Bitcoin [BTC] has had a hard time in recent months. After hitting an all-time high in October 2025, assets are down around 35% as market sentiment continues to weaken and liquidity conditions remain tight.
Bitcoin lags behind as capital turns into precious metals
Bitcoin’s recent performance is in stark contrast to that of precious metals, which have recovered over the same period. While Bitcoin has fallen since October, gold has risen about 25%, pushing its market cap to $34.45 trillion.
Silver saw an even stronger move, rising 103% to reach a market cap of $5.58 trillion.
Precious metals’ strength is largely due to ongoing geopolitical tensions, which have pushed investors toward safe havens.
This shift has reduced appetite for risky assets, especially cryptocurrencies, which continue to face a liquidity drought.
Cathie Wood: Bitcoin’s long-term issue remains intact
Despite Bitcoin’s recent underperformance against precious metals, Cathie Wood, CEO of Ark Invest, believes Bitcoin’s long-term prospects remain intact.
Ark Invest remains a prominent investor in cryptocurrencies and related entities, with its ARKB spot US Bitcoin exchange-traded fund (ETF) currently valued at approximately $3.31 billion.
Wood acknowledged gold’s recent strength, but emphasized that Bitcoin continues to outperform over a broader time horizon.
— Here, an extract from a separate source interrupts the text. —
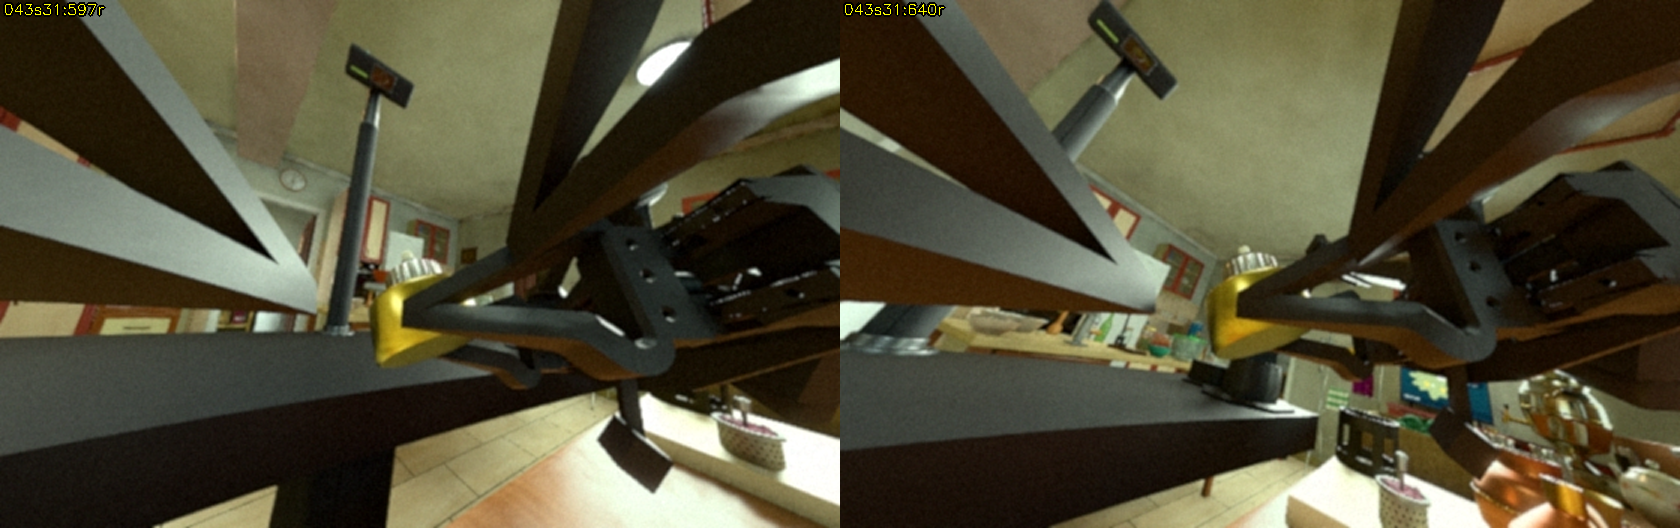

From 2022 to date, she noted that Bitcoin is up about 360%, compared to gold’s 170% over the same period.
She added that Bitcoin still has significant upside potential, with its market capitalization projected to grow nearly eightfold from current levels.
“We [Ark Invest] expects Bitcoin to reach a market cap of $16 trillion by 2030.”
According to Wood, Bitcoin’s limited supply growth remains a critical driver of its long-term performance.
“[Bitcoin] supply growth is lower than that of gold. And especially now that the target price is up, miners can go there.”
This dynamic suggests that gold could face a supply expansion if higher prices drive increased mining activity, a scenario fundamentally different from Bitcoin’s fixed supply ceiling of 21 million coins.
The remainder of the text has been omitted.